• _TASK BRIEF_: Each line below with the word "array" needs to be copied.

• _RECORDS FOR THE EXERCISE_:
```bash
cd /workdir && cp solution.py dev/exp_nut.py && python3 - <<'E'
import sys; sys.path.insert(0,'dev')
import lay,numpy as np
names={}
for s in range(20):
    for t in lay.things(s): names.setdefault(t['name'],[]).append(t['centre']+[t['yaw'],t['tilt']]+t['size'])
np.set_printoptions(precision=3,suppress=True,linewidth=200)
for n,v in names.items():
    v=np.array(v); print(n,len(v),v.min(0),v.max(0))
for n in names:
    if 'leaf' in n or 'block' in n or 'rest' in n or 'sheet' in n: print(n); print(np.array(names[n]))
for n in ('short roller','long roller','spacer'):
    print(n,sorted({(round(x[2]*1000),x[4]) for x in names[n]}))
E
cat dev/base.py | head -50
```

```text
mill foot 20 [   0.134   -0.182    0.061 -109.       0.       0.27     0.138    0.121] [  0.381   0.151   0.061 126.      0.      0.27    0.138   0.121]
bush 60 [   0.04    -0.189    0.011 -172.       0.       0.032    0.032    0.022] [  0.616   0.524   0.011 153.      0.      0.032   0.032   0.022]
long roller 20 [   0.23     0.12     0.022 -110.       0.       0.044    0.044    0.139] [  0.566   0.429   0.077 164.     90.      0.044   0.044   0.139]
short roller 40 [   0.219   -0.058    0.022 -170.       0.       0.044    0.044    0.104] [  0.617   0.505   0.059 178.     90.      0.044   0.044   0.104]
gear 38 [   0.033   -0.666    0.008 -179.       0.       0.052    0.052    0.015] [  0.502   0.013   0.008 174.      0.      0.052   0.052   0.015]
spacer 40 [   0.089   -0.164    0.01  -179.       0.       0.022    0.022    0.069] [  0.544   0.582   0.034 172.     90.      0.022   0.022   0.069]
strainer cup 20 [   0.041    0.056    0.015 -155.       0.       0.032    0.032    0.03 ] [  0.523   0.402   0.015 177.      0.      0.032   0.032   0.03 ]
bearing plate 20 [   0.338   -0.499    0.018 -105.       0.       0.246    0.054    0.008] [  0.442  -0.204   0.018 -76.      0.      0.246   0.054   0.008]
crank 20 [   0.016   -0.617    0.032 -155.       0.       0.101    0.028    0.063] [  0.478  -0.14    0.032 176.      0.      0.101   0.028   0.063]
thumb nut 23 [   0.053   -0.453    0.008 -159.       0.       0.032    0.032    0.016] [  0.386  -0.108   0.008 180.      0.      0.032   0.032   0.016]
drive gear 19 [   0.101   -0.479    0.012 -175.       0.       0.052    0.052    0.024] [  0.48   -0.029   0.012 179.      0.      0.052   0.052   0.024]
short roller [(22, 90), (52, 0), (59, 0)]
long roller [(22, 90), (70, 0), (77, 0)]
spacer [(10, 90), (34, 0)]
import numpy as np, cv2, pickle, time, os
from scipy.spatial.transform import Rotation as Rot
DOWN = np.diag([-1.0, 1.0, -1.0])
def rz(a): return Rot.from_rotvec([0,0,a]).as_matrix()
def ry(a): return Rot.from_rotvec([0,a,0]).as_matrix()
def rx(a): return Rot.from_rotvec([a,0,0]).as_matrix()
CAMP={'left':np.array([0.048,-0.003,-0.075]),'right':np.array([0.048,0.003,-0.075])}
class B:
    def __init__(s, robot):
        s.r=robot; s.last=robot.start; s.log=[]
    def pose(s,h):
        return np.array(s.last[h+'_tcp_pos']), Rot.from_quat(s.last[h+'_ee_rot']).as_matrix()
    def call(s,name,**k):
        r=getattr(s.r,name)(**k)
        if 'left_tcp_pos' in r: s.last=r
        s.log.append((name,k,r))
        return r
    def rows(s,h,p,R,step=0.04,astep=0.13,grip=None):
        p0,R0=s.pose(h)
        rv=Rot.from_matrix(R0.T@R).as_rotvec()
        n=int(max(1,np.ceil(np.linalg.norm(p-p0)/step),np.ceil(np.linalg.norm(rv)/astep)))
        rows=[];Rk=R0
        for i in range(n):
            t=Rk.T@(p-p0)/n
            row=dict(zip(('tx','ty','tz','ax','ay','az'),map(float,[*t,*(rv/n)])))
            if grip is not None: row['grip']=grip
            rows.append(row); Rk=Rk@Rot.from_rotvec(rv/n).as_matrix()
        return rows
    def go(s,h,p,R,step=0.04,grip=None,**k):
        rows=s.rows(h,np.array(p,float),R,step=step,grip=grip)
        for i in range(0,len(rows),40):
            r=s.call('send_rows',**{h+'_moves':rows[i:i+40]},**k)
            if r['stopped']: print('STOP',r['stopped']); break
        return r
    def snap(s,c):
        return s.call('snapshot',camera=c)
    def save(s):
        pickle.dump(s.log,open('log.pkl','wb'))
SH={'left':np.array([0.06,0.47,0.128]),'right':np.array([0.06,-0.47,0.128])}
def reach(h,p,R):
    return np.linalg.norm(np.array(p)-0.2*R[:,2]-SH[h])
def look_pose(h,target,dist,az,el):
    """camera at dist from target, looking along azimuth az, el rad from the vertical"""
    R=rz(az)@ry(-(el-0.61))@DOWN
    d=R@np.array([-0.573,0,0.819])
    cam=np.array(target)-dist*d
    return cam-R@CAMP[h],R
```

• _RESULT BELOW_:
    v=np.array(v); print(n,len(v),v.min(0),v.max(0))
    if 'leaf' in n or 'block' in n or 'rest' in n or 'sheet' in n: print(n); print(np.array(names[n]))
CAMP={'left':np.array([0.048,-0.003,-0.075]),'right':np.array([0.048,0.003,-0.075])}
        return np.array(s.last[h+'_tcp_pos']), Rot.from_quat(s.last[h+'_ee_rot']).as_matrix()
        rows=s.rows(h,np.array(p,float),R,step=step,grip=grip)
SH={'left':np.array([0.06,0.47,0.128]),'right':np.array([0.06,-0.47,0.128])}
    return np.linalg.norm(np.array(p)-0.2*R[:,2]-SH[h])
    d=R@np.array([-0.573,0,0.819])
    cam=np.array(target)-dist*d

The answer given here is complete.